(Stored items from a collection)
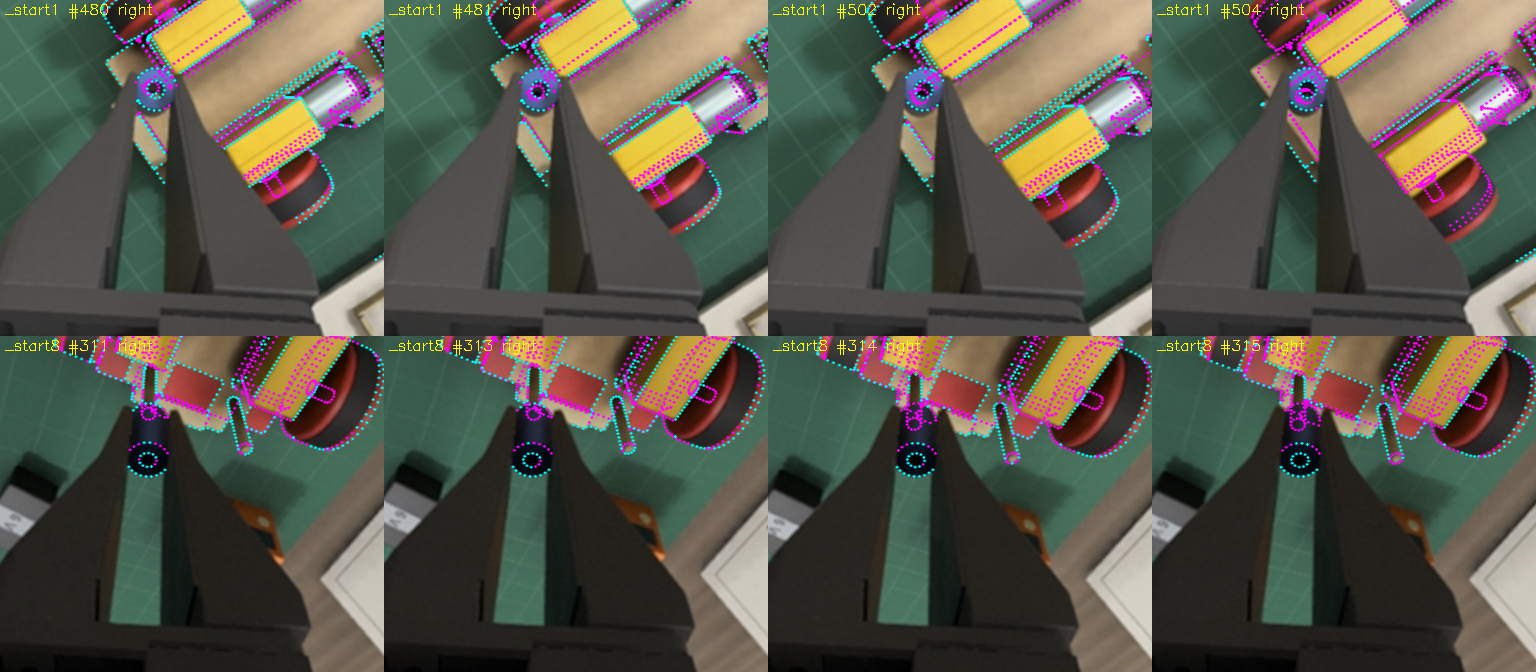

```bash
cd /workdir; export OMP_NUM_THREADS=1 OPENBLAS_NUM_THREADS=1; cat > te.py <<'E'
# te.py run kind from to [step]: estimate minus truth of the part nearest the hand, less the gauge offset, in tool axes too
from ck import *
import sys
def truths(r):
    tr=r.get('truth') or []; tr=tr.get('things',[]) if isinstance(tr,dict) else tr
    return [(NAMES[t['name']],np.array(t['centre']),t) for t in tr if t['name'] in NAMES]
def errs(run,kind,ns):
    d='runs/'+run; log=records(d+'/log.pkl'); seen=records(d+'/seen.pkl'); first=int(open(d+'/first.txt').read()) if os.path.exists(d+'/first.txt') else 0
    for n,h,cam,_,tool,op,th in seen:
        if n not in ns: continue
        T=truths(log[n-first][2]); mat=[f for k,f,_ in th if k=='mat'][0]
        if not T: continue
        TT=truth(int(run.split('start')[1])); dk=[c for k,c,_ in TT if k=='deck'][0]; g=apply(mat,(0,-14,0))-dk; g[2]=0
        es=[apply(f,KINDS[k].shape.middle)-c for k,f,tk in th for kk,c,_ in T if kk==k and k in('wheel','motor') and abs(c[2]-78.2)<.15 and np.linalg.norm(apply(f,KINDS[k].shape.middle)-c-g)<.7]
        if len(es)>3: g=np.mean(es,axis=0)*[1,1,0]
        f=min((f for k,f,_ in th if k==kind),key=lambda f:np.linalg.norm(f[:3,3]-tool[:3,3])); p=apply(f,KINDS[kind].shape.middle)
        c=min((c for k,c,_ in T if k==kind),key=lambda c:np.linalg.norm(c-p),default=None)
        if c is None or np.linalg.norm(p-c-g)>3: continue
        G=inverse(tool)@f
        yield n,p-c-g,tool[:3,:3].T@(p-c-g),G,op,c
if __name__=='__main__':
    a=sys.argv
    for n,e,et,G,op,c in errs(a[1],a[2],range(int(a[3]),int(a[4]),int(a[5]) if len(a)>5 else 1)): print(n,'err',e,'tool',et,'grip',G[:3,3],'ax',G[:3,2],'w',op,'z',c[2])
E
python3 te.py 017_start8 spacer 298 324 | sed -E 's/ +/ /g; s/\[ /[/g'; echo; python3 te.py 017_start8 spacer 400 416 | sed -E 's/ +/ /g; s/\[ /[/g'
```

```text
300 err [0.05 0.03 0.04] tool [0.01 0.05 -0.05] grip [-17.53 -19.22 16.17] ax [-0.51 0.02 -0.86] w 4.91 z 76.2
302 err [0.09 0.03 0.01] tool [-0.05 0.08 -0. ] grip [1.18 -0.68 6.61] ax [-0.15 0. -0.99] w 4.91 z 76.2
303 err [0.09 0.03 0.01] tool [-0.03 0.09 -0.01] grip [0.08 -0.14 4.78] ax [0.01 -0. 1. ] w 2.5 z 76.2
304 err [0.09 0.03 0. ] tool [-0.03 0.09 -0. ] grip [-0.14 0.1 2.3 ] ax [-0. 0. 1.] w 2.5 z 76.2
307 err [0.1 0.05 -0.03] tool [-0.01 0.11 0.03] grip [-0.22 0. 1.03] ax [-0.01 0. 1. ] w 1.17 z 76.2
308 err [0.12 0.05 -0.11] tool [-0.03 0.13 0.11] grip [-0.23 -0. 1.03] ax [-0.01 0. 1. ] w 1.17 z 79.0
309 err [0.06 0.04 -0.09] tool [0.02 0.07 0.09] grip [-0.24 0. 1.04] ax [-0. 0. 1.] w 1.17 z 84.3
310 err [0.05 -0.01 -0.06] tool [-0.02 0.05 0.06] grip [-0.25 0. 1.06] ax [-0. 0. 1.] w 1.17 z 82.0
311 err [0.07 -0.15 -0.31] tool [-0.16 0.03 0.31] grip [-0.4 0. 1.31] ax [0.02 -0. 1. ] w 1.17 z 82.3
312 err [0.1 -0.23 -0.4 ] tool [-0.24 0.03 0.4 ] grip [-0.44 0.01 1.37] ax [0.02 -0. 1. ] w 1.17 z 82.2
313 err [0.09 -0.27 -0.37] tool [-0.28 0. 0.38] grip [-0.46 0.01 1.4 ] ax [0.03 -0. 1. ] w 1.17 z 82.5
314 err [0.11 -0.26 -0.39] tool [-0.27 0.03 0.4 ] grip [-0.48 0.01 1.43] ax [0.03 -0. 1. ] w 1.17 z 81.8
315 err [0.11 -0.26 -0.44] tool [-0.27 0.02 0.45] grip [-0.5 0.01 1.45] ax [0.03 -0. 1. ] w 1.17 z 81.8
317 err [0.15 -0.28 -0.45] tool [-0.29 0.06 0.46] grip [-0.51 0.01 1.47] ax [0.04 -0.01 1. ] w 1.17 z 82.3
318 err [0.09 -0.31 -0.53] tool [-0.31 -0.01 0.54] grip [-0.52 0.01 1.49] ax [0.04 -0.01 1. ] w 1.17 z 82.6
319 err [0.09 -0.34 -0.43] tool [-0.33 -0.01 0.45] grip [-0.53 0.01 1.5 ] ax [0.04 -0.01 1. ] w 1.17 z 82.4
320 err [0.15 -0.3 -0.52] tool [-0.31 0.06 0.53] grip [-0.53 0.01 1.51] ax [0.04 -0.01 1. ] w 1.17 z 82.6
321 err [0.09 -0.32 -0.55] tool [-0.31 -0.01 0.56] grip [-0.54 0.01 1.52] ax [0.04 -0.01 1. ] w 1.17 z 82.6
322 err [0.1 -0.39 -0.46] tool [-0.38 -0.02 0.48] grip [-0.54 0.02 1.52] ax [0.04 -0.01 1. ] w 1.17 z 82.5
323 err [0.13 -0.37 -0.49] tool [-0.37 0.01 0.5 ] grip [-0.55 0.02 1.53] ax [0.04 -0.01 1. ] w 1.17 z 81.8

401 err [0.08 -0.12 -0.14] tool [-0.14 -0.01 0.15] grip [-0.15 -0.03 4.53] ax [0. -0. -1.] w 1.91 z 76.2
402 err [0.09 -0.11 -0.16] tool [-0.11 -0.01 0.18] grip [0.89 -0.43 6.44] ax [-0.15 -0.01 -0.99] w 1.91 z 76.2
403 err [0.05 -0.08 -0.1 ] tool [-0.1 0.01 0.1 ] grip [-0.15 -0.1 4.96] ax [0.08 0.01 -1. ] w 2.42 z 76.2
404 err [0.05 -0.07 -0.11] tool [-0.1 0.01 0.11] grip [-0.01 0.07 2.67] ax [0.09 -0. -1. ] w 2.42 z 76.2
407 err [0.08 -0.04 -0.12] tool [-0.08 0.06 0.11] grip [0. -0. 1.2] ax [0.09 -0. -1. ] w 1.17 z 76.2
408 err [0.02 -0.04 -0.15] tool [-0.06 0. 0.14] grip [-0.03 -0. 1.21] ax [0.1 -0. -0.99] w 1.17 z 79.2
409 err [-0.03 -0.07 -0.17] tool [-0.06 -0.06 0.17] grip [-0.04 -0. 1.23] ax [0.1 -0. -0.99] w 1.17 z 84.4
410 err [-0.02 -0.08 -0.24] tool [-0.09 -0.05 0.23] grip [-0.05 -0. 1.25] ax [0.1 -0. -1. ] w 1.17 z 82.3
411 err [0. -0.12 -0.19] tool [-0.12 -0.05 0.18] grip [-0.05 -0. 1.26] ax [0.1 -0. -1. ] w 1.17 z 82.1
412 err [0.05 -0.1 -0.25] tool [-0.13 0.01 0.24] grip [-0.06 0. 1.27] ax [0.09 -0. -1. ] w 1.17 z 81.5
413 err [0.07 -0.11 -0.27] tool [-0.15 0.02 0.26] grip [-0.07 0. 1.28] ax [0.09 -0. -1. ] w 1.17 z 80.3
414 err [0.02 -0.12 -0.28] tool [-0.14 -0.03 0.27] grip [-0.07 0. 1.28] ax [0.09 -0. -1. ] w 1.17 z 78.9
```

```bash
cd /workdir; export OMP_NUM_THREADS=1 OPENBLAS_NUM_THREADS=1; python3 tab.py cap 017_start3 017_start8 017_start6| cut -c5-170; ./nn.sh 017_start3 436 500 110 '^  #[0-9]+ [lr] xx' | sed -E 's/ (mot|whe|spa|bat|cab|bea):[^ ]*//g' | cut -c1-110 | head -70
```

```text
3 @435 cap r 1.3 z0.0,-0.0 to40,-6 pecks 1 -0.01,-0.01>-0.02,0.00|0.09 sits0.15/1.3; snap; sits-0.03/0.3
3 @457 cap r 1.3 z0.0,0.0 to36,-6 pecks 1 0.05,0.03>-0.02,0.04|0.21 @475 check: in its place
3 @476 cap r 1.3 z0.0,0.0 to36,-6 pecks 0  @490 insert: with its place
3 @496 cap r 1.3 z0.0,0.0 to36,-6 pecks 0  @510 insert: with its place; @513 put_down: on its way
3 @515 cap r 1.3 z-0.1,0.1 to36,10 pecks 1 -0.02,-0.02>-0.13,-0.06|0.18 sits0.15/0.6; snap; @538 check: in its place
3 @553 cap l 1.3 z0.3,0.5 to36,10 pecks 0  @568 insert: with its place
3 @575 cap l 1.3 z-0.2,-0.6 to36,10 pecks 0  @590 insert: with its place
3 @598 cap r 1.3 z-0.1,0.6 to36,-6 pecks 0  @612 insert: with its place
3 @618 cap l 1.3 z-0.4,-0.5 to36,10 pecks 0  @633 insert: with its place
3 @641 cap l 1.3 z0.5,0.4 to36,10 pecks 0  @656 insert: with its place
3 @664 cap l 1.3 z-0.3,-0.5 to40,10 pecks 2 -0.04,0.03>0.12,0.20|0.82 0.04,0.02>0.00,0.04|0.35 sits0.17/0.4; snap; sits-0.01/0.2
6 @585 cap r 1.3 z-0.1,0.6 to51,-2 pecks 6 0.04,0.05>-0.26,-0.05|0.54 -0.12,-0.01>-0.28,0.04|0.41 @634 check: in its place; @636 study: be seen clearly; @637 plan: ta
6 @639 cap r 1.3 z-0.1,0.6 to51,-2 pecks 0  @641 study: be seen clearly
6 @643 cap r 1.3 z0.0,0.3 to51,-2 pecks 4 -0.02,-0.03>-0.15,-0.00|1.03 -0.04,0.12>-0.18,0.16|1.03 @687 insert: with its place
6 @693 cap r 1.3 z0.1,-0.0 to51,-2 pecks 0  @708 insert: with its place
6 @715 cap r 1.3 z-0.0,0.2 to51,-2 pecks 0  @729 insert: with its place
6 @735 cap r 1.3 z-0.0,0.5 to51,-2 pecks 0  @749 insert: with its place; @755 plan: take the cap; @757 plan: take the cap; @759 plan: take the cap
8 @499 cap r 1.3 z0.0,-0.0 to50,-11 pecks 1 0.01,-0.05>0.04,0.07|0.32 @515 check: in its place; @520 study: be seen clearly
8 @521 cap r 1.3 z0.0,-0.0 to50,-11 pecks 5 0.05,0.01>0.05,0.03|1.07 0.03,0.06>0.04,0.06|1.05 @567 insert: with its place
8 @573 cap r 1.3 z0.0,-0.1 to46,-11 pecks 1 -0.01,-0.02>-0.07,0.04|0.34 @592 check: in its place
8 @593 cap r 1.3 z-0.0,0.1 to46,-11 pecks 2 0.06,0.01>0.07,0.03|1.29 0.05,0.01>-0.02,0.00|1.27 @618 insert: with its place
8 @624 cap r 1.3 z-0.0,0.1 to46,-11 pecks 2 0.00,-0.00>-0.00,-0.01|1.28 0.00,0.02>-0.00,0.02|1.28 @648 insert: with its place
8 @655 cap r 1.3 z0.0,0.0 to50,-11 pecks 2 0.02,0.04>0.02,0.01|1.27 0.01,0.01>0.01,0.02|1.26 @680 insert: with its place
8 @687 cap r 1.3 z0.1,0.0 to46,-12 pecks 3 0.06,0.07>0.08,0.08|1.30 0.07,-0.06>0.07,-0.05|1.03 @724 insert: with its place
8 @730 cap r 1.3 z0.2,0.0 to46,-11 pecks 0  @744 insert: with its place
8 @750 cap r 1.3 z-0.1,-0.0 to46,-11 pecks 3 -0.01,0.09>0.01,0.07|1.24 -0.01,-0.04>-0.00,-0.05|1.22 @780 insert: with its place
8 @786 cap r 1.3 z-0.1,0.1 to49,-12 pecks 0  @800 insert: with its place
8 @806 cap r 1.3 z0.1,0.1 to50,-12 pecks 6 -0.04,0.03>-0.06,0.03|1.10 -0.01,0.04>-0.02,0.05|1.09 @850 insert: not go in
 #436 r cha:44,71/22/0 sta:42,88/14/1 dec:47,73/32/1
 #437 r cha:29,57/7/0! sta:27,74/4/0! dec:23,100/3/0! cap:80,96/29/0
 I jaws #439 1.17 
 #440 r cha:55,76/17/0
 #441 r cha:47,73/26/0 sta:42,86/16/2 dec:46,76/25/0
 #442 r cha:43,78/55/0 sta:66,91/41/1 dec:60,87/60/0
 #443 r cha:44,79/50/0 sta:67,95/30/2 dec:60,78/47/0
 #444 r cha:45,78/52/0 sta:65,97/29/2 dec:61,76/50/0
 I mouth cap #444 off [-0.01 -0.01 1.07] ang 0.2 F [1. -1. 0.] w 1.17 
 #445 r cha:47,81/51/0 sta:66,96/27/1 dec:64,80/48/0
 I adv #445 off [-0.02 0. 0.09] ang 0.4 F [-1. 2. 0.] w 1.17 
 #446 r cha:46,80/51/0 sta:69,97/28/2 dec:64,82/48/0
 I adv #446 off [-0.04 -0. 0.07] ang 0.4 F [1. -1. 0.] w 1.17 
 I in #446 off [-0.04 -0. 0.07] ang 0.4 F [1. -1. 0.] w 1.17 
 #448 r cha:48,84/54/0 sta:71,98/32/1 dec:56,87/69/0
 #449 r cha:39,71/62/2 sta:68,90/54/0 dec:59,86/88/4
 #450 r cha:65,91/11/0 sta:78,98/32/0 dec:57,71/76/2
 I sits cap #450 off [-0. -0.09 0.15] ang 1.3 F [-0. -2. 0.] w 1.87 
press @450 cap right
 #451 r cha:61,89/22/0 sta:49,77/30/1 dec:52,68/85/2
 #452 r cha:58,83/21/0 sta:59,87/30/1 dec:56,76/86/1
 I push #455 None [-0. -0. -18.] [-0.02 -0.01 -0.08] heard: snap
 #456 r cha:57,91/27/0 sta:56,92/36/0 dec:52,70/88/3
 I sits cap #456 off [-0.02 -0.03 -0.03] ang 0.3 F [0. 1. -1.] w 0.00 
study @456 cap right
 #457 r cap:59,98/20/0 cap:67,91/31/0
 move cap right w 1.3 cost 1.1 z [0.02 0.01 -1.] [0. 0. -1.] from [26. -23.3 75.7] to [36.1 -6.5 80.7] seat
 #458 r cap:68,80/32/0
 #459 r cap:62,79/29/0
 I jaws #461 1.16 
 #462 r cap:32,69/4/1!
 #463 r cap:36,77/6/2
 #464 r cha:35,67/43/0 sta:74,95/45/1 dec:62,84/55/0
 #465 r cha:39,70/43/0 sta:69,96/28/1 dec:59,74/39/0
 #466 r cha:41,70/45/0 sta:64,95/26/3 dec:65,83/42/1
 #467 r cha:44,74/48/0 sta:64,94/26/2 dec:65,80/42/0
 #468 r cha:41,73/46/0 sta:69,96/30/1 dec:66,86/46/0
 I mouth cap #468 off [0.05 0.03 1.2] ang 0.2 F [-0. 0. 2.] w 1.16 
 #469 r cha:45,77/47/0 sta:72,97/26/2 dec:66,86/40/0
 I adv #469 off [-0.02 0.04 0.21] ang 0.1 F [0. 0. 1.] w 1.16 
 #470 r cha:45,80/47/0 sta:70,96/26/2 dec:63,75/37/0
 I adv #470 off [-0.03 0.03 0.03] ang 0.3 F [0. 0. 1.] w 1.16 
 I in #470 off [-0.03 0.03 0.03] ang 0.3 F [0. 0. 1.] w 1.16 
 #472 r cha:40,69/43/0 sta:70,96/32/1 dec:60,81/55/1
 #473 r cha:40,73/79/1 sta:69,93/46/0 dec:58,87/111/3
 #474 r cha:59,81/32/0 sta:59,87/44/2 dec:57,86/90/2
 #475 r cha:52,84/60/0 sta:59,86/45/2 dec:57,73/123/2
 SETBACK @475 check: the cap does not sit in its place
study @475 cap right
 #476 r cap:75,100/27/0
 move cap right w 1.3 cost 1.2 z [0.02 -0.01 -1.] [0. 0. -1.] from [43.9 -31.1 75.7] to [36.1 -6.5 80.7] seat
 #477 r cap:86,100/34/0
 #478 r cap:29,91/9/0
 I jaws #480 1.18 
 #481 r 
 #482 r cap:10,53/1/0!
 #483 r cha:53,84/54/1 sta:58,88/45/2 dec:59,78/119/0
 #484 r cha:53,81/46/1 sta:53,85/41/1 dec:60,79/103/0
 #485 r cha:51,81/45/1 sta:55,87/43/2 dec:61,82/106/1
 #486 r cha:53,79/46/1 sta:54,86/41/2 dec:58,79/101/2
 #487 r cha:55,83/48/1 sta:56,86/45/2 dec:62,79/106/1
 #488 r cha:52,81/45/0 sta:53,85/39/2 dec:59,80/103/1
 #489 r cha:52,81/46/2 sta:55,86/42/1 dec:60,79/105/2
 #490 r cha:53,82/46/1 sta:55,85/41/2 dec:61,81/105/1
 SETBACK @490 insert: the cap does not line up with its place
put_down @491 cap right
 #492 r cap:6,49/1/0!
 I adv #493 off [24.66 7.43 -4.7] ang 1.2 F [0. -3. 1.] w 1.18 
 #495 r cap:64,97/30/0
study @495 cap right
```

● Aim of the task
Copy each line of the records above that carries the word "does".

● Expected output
 SETBACK @475 check: the cap does not sit in its place
 SETBACK @490 insert: the cap does not line up with its place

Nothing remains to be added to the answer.